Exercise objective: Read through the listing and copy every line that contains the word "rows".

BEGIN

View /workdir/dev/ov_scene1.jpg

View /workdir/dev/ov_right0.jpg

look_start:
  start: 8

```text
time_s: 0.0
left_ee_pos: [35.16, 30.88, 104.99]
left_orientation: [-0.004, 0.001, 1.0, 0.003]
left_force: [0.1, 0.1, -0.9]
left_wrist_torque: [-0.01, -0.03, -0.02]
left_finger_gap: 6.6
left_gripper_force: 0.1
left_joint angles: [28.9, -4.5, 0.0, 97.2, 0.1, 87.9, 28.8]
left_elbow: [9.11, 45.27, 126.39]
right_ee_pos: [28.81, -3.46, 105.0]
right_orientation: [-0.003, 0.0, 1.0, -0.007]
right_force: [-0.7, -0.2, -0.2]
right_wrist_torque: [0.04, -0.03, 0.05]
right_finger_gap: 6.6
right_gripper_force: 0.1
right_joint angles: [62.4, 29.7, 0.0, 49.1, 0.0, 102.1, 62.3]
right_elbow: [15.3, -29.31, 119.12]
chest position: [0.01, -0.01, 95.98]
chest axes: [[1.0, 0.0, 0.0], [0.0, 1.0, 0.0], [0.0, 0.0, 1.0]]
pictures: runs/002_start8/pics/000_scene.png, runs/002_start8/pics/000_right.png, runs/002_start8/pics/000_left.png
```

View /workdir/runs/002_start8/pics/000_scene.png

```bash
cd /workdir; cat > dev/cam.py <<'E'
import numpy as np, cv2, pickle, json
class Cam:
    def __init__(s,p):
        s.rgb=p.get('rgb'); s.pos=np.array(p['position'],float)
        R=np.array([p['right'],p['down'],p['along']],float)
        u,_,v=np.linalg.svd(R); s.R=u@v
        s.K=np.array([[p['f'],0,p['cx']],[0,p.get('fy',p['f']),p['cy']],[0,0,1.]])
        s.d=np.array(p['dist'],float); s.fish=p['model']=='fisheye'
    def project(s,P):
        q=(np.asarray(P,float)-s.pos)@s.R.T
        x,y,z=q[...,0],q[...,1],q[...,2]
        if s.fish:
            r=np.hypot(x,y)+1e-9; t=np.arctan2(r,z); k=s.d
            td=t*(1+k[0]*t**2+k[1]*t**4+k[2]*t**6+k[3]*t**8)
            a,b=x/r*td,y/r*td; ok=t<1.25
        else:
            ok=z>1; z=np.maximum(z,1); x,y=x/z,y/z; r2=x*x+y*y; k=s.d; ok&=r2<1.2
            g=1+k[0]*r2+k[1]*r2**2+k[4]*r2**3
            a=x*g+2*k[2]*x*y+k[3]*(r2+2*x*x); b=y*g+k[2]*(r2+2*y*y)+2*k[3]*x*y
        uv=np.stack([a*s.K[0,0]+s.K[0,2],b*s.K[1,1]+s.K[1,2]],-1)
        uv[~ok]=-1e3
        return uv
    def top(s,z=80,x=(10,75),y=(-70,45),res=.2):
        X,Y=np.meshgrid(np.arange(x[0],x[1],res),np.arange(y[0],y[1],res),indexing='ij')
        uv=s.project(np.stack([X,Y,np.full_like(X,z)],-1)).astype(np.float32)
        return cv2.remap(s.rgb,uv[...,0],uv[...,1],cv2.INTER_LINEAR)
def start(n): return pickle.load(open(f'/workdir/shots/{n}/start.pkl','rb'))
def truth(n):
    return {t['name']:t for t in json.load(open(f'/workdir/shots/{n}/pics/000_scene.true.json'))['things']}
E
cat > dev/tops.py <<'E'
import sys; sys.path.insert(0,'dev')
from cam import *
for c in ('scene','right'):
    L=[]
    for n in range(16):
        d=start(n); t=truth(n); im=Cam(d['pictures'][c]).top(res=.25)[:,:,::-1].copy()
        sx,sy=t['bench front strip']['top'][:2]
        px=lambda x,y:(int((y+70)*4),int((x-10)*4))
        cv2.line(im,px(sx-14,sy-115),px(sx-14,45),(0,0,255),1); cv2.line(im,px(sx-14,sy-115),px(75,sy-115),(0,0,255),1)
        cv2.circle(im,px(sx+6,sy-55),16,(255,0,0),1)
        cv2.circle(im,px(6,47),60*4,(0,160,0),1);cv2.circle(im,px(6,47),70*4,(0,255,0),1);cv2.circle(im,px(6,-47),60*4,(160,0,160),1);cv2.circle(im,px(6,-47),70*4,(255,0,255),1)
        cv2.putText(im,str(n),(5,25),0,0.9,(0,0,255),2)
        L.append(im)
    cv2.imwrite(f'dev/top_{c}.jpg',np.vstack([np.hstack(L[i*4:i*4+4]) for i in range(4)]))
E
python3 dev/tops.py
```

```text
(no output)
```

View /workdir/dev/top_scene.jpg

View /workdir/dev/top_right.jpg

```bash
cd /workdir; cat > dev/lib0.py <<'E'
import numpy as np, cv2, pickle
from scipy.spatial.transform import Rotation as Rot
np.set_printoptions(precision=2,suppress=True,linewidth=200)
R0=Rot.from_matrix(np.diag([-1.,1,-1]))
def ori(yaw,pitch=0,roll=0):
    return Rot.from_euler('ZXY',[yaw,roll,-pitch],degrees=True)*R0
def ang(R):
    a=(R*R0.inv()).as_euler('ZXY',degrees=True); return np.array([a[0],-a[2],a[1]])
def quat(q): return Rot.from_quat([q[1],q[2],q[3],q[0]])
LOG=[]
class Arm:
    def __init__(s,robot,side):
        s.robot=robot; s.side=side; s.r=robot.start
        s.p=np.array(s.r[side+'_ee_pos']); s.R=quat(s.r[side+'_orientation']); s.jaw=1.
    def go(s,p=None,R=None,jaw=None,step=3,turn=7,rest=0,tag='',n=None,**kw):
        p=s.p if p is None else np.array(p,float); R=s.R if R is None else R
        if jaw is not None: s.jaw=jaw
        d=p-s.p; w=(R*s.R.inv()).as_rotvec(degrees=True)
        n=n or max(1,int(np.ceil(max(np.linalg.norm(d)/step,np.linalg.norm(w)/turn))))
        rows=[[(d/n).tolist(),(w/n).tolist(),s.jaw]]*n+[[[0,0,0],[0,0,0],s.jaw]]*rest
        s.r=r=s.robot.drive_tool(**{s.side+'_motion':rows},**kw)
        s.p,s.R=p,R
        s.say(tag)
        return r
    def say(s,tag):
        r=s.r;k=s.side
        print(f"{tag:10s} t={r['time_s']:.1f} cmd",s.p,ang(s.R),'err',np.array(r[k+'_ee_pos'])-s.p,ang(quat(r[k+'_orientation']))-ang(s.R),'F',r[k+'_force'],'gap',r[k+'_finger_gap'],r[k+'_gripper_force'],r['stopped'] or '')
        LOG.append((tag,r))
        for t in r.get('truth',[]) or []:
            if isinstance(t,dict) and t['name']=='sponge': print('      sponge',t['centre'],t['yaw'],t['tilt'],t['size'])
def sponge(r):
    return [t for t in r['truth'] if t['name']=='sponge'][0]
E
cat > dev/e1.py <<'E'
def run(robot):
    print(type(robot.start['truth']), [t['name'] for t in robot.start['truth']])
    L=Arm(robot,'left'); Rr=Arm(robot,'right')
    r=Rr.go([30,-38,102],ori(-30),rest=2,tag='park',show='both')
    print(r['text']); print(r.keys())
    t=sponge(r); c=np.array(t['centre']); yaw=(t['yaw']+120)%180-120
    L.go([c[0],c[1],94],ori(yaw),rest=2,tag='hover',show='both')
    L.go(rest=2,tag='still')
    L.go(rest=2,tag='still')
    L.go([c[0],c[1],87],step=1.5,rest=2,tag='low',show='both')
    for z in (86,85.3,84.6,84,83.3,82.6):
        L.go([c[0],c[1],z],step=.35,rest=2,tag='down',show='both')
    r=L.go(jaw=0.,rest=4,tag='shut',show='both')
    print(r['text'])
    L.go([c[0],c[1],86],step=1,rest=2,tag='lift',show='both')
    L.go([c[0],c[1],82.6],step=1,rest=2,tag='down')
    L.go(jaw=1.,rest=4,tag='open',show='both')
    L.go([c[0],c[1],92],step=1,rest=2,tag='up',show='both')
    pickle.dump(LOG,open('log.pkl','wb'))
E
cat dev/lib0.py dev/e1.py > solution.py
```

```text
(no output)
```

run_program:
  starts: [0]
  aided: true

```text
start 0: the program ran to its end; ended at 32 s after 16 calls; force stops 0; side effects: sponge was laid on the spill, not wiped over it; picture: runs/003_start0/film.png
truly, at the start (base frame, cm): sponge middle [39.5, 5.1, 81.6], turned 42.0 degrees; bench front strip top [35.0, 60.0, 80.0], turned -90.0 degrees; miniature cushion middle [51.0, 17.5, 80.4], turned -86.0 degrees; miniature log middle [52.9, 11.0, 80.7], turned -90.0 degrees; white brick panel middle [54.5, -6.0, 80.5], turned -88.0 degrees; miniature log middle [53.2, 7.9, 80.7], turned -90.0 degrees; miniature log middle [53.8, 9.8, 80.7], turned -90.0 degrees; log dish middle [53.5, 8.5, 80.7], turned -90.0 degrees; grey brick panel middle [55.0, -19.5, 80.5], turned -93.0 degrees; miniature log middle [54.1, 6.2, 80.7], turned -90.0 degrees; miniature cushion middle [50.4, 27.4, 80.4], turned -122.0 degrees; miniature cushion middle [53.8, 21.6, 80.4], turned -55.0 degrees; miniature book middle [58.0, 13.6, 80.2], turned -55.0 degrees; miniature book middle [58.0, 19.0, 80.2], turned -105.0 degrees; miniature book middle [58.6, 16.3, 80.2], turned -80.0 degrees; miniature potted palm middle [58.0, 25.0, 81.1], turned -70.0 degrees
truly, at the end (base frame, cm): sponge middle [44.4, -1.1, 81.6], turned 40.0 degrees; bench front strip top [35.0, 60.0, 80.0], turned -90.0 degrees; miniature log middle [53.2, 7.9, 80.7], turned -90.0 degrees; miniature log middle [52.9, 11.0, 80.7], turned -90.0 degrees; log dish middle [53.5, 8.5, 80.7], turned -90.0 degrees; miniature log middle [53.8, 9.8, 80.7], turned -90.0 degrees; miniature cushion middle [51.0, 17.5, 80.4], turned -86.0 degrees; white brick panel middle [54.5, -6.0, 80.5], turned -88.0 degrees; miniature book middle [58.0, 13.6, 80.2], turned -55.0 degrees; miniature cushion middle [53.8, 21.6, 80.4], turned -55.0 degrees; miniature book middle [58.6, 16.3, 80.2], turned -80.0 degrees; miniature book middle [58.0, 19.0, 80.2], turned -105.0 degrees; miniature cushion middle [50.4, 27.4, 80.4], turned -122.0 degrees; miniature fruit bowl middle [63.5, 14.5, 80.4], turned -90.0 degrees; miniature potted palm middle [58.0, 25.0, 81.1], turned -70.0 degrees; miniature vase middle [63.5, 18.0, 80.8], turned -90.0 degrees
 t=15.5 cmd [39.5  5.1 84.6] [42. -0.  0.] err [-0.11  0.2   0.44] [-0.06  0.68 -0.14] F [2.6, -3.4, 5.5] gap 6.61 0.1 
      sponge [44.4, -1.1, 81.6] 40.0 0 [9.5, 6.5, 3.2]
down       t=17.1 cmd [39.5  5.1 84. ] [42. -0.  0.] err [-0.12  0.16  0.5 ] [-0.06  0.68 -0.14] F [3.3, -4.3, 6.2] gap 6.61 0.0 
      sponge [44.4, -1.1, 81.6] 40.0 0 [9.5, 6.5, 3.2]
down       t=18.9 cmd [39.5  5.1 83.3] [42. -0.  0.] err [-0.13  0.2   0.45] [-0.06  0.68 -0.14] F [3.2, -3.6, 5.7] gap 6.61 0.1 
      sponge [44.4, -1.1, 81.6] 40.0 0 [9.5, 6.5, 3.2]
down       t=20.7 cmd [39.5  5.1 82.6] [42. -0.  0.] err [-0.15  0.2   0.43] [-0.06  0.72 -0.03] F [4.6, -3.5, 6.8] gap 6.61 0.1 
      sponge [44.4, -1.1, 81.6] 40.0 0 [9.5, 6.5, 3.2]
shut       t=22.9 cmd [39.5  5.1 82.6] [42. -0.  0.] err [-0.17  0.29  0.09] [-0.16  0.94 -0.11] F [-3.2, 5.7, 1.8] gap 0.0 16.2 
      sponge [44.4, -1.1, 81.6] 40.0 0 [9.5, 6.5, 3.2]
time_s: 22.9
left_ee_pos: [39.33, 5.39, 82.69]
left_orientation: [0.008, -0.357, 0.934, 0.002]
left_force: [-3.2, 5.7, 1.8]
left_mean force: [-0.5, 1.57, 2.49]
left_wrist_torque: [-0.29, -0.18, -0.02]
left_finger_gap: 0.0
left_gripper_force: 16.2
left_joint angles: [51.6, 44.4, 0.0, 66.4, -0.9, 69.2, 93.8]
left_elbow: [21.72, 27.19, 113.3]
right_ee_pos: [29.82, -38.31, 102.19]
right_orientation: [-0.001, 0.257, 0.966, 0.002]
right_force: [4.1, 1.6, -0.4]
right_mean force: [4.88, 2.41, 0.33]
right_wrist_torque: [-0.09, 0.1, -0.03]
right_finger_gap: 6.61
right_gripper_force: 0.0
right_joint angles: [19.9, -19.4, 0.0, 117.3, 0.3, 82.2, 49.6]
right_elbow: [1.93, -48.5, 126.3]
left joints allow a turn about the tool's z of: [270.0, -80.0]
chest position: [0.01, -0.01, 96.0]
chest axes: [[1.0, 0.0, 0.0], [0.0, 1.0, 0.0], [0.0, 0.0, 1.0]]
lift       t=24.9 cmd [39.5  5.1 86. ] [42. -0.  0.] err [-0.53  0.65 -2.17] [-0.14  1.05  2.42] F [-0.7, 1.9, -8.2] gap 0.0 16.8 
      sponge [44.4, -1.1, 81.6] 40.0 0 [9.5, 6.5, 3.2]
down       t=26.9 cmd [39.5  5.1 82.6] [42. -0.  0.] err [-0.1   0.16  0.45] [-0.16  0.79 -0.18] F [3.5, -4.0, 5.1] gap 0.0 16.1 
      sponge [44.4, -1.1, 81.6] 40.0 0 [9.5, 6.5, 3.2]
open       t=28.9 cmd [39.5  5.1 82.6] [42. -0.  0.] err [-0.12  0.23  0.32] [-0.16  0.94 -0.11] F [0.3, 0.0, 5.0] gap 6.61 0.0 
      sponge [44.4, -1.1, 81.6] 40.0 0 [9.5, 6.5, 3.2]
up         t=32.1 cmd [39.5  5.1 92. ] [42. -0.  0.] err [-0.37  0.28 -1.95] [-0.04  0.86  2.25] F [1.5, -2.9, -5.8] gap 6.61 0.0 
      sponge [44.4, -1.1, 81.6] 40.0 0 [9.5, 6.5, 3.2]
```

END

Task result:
        rows=[[(d/n).tolist(),(w/n).tolist(),s.jaw]]*n+[[[0,0,0],[0,0,0],s.jaw]]*rest
        s.r=r=s.robot.drive_tool(**{s.side+'_motion':rows},**kw)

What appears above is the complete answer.